“¿Serán éstos los 206 aristocráticos huesos de mi padre? Todos completos, con su maxilar inferior, su frontal, sus falangetas, su astrágalo, su vómer, sus clavículas? ¿No se habrán confundido en la fosa común con los de un vagabundo de esos que abundan en las calles de Lima y mueren sin un grito?”, se pregunta el bardo al inicio de un poema triste. Con toda seguridad, el más doloroso que jamás haya escrito ese prominente representante de la generación del 60 que fue Rodolfo Hinostroza (1941 – 2016).
Corría el año 1973 y él estaba en París, a donde había llegado en el histórico mayo del 68 junto a Nadine, su esposa francesa. Trabajaba como comentarista radial, lector en la editorial Gallimard y traductor de las editoriales españolas Tusquets y Seix Barral. “Estaba saliendo a mi trabajo temprano por la mañana cuando leí la fatídica carta en la escalera. Esa noche, mientras estaba tomándome un trago con mi mujer en el Café Le Select de Montparnasse, de pronto me asaltó una enorme crisis de llanto ante los ojos de Nadine y de la concurrencia. No podía parar y comencé a hablarle a ella de mi padre sin cesar de llorar, sin ocuparme de la gente, y así estuve durante interminables minutos, tal vez media hora, como no he vuelto a llorar por nadie”, recordaría años después.
La carta daba cuenta del hallazgo de los restos de don Octavio, “Tachito”, su progenitor, también poeta y escritor desaparecido en 1971 en las calles de Ica, donde vivía con su hija Gloria Hinostroza. Una mañana salió con una caja repleta de recortes periodísticos que daban cuenta de su prolífica actividad literaria. Nunca regresó, presa como era de una paranoia galopante que le hacía desconfiar hasta de su familia más cercana. Que se movilizaría durante más de un año hasta encontrar sus restos en un modestísimo cementerio de Villa El Salvador.
-Genio y figura-Don Octavio Hinostroza Figueroa (Huaraz, 1897) fue un escritor indigenista de los años 30 y 40 que como ‘Gabriel Delande’ publicaba profusamente en diarios y revistas de su ciudad natal, especialmente “Folklore” y “El Departamento”, que celebraban ampliamente la aparición de sus poemas, el estreno de sus obras de teatro —“La flor de roca”, “Los caballeros del poncho de vicuña”— y de sus guiones de cine, como “El guapo del pueblo” (1938), una de las primeras películas peruanas cuyos protagonistas Yma Sumac, Jesús Vásquez, Moisés Vivanco y Alicia Lizárraga terminarían siendo sus mejores amigos.
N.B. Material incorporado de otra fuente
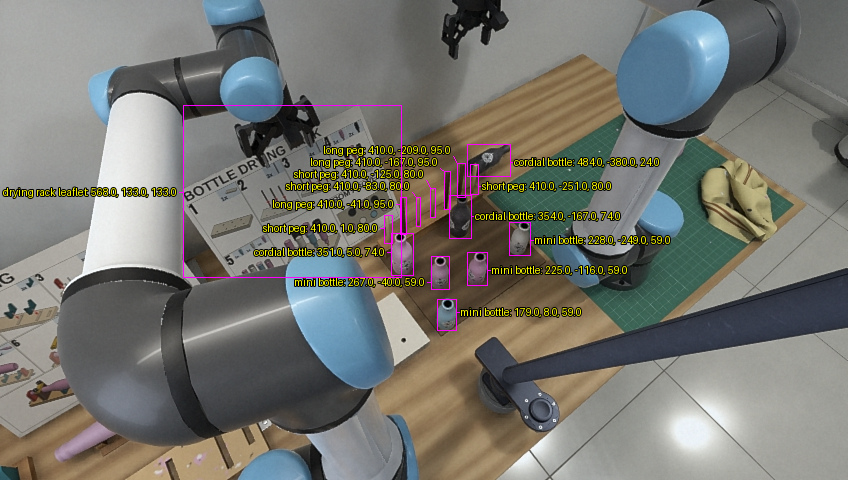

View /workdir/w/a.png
En una época fue glosador de programas radiales. Después ejerció como negro literario escribiendo memorias y discursos para terceros. Pero el momento cumbre de Hinostroza padre fue cuando guionizó “La conquista”, radionovela histórica que daba cuenta de las gestas épicas de Atahualpa, Pizarro, Callcuchima, Almagro y Manco Inca. Transmitida por Radio Nacional, le granjearía un efímero prestigio que jamás convenció a la familia de su esposa, mejor dispuesta a celebrar a un productor de billetes que de versos.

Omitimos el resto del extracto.